I had a whirlwind weekend, which culminated with finishing up my post from yesterday. I’m miles from home right now, wondering just how I top that post!

I packed up my car on Friday and headed north to visit my best friend, and go to a bridal shower. It was such a fun weekend, filled with women and family. I felt so at home and surrounded by love.

Between the laughter and fun and lots of food, I found a few moments to put the finishing touches on my first blog anniversary post. I schedule my posts to go live at 7 am Pacific time each day to keep some consistency.

So yesterday morning, my post was published at it’s usual time and I headed out the door just after, to drive five hours to Oregon to finish helping my son get his house unpacked.

Five hours is a long time to leave that kind of post hanging out there for the world to see, and me to just wonder how it would be received. I’ll admit, when I stopped at Starbucks to grab my coconut milk latte, I took a peek at the response it was getting.

I held my breath and opened my phone, and saw hundreds of likes and responses and comments and I was overwhelmed.

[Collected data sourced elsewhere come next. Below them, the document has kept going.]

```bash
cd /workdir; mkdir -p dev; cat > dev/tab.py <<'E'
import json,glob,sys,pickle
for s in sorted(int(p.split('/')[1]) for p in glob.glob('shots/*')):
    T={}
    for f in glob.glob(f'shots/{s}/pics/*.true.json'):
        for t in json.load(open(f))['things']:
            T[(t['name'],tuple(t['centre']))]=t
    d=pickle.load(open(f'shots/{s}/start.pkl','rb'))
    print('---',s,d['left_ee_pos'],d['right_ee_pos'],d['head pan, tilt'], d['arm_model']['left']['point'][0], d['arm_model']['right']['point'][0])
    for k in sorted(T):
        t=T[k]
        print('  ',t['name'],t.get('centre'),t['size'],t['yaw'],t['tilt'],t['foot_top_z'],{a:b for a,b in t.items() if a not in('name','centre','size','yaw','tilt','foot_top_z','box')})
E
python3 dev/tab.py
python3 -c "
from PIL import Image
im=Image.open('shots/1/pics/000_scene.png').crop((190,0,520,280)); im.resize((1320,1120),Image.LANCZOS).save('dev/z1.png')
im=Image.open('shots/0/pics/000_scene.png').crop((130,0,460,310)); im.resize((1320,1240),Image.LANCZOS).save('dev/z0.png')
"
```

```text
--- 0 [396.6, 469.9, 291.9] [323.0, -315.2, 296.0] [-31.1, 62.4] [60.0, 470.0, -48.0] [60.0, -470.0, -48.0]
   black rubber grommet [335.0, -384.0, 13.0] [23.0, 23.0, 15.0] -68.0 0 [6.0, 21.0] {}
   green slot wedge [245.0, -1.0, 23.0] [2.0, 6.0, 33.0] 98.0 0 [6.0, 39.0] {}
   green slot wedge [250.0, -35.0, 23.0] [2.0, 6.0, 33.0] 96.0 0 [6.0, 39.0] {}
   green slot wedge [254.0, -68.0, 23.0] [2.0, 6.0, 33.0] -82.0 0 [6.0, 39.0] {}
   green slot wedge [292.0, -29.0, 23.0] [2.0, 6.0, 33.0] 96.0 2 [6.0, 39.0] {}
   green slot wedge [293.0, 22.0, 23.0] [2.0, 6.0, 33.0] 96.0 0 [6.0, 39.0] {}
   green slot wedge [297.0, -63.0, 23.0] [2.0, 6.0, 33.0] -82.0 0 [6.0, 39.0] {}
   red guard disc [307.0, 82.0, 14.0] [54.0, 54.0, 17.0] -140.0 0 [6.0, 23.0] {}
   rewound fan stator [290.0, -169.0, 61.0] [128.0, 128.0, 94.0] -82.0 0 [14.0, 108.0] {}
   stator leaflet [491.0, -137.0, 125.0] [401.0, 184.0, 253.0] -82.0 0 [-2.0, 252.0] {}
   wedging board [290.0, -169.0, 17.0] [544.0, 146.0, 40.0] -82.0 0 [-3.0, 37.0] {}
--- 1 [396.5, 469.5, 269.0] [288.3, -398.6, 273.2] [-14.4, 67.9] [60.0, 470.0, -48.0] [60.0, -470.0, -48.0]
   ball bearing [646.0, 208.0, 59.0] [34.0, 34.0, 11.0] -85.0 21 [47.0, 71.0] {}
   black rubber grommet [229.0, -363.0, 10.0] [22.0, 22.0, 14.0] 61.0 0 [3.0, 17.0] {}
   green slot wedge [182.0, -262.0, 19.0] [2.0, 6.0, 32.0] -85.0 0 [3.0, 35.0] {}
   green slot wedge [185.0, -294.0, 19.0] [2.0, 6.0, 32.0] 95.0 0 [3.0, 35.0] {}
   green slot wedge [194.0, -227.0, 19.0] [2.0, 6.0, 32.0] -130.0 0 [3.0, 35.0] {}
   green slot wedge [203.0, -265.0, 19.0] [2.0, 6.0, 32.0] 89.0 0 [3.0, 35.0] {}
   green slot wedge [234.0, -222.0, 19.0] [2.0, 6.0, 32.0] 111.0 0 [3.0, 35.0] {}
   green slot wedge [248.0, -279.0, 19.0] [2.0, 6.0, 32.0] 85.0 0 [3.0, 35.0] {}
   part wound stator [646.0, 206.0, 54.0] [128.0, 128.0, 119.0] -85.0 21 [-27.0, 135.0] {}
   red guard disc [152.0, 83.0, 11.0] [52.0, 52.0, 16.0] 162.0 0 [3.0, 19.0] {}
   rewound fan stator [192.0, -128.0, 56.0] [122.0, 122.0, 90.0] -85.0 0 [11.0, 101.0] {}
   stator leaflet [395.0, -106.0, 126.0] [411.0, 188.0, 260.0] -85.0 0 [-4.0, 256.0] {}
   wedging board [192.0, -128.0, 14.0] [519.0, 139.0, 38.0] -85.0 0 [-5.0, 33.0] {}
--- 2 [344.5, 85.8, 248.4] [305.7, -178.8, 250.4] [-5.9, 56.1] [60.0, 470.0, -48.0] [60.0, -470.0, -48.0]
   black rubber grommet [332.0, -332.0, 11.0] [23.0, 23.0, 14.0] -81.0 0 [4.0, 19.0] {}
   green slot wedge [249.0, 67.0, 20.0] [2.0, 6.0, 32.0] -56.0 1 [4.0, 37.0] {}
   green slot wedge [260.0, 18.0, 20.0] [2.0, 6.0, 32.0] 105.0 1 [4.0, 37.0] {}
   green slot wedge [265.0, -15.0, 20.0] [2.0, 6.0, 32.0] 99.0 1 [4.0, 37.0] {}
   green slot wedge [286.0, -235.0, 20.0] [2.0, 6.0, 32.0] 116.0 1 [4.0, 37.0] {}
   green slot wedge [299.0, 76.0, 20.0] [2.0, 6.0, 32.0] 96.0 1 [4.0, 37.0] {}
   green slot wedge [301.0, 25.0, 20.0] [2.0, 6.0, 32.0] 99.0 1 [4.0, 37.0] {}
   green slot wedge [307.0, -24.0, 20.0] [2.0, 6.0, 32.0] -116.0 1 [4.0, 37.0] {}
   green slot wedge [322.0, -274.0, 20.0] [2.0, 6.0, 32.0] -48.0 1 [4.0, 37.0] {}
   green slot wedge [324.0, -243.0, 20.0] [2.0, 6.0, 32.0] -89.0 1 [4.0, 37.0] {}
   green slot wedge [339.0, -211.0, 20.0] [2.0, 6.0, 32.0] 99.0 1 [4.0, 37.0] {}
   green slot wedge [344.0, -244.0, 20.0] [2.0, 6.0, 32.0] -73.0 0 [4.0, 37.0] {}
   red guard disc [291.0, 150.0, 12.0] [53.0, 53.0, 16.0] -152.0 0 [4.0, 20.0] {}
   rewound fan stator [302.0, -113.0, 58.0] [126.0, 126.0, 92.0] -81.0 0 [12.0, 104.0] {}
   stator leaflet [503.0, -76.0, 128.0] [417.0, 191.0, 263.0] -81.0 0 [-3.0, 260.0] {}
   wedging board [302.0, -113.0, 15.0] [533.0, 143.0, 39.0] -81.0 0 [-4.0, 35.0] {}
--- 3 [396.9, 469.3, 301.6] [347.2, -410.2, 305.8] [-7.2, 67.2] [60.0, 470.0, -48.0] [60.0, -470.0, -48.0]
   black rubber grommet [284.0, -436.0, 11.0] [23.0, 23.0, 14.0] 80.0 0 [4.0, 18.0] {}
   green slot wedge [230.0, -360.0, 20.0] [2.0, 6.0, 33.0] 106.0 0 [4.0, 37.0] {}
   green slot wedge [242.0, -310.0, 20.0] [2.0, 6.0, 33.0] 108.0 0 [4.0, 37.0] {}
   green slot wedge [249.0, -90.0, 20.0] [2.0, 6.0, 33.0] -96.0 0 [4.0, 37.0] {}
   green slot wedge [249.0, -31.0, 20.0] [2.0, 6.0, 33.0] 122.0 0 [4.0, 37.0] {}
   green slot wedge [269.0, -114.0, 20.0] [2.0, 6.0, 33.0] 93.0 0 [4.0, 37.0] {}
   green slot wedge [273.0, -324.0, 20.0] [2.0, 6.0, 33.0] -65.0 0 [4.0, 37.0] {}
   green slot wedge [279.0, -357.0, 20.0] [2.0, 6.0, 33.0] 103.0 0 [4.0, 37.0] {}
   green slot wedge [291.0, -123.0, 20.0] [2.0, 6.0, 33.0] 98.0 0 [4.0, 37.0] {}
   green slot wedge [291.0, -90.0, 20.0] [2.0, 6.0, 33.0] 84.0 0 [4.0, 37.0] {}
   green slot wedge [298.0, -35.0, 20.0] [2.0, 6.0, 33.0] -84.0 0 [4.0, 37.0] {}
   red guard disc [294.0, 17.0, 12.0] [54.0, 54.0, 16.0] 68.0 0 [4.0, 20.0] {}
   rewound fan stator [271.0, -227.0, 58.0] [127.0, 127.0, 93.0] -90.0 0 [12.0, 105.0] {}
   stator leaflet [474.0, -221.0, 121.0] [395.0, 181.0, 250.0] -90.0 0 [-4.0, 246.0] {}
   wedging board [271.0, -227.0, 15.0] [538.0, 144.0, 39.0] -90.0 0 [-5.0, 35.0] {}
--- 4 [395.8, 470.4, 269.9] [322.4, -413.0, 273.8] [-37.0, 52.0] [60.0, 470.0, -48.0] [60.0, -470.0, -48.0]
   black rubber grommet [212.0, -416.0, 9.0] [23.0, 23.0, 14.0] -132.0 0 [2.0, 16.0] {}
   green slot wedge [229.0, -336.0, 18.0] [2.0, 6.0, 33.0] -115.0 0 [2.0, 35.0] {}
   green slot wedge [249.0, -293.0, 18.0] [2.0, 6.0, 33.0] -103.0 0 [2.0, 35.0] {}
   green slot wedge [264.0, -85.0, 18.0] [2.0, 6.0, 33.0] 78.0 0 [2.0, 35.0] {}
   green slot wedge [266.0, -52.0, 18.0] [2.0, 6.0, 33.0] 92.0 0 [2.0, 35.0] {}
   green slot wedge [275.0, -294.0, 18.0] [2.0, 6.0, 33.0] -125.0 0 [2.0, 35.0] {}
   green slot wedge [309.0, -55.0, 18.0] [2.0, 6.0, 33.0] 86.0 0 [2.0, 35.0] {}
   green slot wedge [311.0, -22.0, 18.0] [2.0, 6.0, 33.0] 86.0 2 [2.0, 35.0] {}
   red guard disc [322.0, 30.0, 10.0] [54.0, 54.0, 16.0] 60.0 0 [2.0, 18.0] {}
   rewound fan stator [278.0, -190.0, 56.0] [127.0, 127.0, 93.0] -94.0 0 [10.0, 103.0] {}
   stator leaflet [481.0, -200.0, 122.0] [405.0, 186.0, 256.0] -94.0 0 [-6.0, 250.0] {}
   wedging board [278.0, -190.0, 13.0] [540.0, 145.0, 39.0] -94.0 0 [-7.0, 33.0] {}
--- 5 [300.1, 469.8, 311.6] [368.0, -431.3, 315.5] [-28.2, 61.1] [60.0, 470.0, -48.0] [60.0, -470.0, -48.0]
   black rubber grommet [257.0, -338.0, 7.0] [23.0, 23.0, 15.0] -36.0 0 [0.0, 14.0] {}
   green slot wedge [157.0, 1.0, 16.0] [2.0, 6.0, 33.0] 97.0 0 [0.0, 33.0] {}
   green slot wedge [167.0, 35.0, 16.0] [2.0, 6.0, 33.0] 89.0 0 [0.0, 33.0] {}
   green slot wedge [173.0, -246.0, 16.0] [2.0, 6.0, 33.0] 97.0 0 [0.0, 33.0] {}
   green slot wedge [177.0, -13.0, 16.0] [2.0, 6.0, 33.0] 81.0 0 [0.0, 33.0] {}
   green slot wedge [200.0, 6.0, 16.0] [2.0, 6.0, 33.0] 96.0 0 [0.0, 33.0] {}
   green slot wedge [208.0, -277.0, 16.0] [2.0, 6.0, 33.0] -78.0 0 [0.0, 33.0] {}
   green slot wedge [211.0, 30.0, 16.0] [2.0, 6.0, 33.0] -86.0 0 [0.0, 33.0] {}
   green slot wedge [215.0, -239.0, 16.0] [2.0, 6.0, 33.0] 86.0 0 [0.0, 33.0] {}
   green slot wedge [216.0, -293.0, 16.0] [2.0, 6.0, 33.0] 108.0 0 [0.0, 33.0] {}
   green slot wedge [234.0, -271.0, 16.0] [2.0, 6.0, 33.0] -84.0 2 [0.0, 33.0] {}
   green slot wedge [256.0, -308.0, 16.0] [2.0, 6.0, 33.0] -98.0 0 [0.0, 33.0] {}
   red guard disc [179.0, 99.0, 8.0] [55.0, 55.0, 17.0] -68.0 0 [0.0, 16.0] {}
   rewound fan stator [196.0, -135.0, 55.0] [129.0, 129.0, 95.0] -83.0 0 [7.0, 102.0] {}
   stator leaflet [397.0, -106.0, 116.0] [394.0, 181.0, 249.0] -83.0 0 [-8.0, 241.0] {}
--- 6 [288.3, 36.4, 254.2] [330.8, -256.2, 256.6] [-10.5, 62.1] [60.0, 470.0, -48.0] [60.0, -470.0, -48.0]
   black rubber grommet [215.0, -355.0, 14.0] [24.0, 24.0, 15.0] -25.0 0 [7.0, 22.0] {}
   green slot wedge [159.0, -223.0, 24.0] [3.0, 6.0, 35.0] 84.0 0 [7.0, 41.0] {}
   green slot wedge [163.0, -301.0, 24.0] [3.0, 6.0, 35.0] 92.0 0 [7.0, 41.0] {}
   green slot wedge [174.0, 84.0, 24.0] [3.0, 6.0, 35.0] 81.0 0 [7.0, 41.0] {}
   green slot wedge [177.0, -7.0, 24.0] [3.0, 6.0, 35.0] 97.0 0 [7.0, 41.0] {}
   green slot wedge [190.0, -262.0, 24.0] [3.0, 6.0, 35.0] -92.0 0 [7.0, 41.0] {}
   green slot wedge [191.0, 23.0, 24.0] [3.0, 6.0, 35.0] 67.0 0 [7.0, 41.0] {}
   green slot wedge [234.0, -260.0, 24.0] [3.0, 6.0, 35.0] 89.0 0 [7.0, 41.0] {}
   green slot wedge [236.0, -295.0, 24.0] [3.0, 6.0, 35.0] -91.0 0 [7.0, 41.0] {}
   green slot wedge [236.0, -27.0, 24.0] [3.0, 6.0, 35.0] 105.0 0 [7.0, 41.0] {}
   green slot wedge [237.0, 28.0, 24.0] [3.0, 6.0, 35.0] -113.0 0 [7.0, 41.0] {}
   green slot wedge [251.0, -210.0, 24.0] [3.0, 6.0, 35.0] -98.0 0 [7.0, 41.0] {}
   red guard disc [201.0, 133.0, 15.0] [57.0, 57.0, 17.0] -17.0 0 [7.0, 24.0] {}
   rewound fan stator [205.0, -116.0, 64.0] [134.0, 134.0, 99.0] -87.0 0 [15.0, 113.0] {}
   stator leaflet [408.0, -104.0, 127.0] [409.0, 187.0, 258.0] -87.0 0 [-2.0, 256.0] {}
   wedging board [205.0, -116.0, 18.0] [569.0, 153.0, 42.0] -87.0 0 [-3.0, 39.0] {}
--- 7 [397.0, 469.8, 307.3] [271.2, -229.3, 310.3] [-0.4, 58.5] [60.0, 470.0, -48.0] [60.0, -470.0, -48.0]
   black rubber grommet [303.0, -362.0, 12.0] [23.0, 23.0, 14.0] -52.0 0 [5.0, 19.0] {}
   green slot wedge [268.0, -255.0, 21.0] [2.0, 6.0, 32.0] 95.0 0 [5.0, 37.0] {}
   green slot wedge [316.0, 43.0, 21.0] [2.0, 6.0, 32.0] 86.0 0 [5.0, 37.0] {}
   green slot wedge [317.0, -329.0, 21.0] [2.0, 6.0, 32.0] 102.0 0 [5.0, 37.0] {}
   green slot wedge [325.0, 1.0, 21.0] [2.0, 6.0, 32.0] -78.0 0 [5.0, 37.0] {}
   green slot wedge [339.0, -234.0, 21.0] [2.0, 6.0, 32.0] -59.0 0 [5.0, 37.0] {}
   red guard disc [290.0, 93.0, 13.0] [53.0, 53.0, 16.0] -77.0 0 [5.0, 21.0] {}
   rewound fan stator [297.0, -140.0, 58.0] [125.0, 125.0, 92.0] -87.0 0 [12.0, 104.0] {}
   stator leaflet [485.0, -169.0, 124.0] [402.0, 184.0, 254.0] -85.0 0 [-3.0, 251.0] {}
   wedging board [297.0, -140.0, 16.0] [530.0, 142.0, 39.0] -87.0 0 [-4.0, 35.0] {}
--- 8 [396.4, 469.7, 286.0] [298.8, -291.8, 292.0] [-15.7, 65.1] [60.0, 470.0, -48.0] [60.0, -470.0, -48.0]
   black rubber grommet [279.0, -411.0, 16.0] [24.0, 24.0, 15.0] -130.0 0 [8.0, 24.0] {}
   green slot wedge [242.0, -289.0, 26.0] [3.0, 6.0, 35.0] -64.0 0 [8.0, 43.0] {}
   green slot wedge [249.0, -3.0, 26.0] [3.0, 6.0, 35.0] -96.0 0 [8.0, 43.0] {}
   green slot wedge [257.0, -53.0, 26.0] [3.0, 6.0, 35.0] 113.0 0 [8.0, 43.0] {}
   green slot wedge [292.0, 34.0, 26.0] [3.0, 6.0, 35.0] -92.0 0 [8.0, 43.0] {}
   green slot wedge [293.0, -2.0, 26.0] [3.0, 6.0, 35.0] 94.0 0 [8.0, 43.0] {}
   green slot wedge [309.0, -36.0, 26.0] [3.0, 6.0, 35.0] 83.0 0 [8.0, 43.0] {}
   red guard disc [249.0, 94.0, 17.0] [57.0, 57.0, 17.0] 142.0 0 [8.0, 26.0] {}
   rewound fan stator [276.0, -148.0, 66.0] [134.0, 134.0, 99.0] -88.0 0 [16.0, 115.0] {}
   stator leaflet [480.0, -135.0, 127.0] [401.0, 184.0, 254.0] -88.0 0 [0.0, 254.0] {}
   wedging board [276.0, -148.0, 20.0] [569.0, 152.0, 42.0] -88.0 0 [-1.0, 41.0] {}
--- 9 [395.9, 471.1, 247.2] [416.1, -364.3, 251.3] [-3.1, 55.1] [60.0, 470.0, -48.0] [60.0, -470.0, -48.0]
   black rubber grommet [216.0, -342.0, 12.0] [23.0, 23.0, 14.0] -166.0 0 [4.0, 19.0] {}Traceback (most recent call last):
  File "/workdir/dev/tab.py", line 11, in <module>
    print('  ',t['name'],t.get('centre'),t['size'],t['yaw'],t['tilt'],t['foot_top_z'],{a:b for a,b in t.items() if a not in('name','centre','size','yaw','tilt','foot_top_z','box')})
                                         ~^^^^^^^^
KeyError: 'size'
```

Quickly scrolling through them, I felt a sense of relief from all of the support and love.

Yeah, there were a few negative ones too, but that’s to be expected. I even deleted a couple. But all and all, most people reacted with kindness and support and encouragement.

My husband is so proud of me and absolutely loved the post. He kept telling me I should boost it and promote the hell out of it. But he also knew I was driving and wouldn’t have a lot of time for that.

So he decided to do that for me.

The funny thing is, Facebook wouldn’t let him promote the post because of the photo. As you know, I’m sitting on a stool, with my laptop in my lap, and well, nothing else.

If you think about it, I’m covered more than if I were in a bikini, but Facebook didn’t see it that way, which made me laugh.

Oh well.

I’m okay with not boosting or promoting or getting it out there. You have seen it. My readers and faithful followers are the ones I wanted to share it with.

Thank you….for so much,

          Loretta

 

My vulnerable year

One year ago I decided to let it all hang out, literally and figuratively.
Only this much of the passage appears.